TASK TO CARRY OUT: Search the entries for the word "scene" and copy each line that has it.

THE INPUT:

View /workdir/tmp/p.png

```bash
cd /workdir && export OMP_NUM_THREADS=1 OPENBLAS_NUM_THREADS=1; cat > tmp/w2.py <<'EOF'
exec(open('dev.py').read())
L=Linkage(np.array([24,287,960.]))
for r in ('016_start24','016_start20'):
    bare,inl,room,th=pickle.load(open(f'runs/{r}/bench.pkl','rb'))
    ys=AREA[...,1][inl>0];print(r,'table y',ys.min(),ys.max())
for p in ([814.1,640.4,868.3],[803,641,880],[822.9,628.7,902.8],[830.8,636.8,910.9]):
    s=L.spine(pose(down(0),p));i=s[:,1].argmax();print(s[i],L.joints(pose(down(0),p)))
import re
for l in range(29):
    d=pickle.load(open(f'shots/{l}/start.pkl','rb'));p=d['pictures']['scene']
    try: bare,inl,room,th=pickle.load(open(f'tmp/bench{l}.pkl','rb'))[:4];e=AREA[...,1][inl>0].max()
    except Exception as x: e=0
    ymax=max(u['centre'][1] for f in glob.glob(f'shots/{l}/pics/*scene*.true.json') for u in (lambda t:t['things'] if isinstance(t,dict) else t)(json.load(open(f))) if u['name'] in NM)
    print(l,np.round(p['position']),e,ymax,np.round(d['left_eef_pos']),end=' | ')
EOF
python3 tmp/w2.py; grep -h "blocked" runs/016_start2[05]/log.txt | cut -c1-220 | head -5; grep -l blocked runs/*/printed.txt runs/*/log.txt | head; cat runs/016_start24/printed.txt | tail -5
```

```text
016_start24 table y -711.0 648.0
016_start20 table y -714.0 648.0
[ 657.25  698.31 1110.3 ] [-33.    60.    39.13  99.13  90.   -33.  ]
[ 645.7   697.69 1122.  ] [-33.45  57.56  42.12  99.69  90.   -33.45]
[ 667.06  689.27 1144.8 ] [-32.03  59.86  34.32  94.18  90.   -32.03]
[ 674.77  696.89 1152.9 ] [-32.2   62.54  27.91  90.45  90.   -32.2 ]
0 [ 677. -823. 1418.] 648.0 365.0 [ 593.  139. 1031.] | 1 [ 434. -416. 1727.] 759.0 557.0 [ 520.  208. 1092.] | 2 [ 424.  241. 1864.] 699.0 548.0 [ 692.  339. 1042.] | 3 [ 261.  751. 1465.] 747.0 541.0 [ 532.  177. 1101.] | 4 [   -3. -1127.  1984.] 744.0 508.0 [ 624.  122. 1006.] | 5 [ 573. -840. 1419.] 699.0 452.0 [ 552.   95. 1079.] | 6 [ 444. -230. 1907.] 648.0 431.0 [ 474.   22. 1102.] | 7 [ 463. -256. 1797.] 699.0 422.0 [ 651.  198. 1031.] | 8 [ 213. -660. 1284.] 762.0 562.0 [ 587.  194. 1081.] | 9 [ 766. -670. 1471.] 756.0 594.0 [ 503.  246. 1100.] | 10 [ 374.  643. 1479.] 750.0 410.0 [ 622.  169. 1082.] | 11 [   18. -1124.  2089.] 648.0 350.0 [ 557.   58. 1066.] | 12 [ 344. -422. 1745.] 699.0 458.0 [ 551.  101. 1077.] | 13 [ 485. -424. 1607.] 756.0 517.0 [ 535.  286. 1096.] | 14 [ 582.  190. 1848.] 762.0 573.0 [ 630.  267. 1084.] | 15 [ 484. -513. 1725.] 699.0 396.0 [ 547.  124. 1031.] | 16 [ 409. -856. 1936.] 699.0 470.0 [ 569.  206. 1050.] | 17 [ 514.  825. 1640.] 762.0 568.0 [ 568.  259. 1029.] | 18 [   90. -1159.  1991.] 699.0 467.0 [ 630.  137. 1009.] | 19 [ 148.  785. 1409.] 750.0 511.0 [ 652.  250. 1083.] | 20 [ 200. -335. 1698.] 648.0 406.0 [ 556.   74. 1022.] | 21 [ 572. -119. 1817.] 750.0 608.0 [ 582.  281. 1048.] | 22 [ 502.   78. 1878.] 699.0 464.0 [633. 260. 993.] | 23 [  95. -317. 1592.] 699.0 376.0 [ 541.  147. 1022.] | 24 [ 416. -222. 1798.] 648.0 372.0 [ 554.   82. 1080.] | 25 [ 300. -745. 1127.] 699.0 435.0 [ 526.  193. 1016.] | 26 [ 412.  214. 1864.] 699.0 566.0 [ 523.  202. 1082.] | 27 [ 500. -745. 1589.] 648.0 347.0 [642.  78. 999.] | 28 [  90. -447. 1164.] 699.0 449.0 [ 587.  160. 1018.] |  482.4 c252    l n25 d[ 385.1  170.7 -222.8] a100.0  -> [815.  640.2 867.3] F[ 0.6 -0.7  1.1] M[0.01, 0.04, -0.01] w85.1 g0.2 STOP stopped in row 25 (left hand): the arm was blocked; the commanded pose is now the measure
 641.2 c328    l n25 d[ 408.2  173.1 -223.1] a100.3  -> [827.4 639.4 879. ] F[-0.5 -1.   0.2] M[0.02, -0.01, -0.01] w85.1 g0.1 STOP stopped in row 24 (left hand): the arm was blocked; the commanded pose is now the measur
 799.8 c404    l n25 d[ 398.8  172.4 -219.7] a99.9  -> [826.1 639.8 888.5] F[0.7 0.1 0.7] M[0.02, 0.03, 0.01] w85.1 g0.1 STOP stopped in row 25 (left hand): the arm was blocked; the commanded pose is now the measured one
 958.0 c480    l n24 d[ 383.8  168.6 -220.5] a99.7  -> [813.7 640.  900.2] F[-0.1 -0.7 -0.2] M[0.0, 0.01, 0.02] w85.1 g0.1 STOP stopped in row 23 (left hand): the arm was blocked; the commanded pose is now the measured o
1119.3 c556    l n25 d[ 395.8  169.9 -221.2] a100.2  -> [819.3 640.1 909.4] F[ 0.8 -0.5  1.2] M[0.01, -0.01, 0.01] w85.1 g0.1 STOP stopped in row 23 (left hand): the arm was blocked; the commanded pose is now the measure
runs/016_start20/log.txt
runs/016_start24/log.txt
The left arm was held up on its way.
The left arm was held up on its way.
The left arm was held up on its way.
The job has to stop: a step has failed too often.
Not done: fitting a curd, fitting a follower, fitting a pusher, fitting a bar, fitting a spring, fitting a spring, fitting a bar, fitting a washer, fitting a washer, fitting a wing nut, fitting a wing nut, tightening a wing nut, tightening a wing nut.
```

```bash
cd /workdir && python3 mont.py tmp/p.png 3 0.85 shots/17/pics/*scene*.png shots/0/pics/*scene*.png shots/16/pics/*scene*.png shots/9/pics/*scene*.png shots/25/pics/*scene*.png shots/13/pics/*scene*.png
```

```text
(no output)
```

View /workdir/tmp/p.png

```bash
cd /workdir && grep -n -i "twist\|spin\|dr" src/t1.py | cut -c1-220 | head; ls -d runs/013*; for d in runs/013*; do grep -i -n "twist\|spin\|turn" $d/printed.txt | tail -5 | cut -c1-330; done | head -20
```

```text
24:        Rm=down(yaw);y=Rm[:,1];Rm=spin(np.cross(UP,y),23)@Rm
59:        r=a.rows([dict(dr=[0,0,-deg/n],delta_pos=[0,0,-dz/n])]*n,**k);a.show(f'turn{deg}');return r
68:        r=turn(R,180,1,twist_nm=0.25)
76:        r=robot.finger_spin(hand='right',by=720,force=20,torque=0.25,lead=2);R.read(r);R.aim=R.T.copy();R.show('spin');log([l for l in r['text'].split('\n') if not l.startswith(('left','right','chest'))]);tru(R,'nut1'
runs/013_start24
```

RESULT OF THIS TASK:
    d=pickle.load(open(f'shots/{l}/start.pkl','rb'));p=d['pictures']['scene']
    ymax=max(u['centre'][1] for f in glob.glob(f'shots/{l}/pics/*scene*.true.json') for u in (lambda t:t['things'] if isinstance(t,dict) else t)(json.load(open(f))) if u['name'] in NM)
cd /workdir && python3 mont.py tmp/p.png 3 0.85 shots/17/pics/*scene*.png shots/0/pics/*scene*.png shots/16/pics/*scene*.png shots/9/pics/*scene*.png shots/25/pics/*scene*.png shots/13/pics/*scene*.png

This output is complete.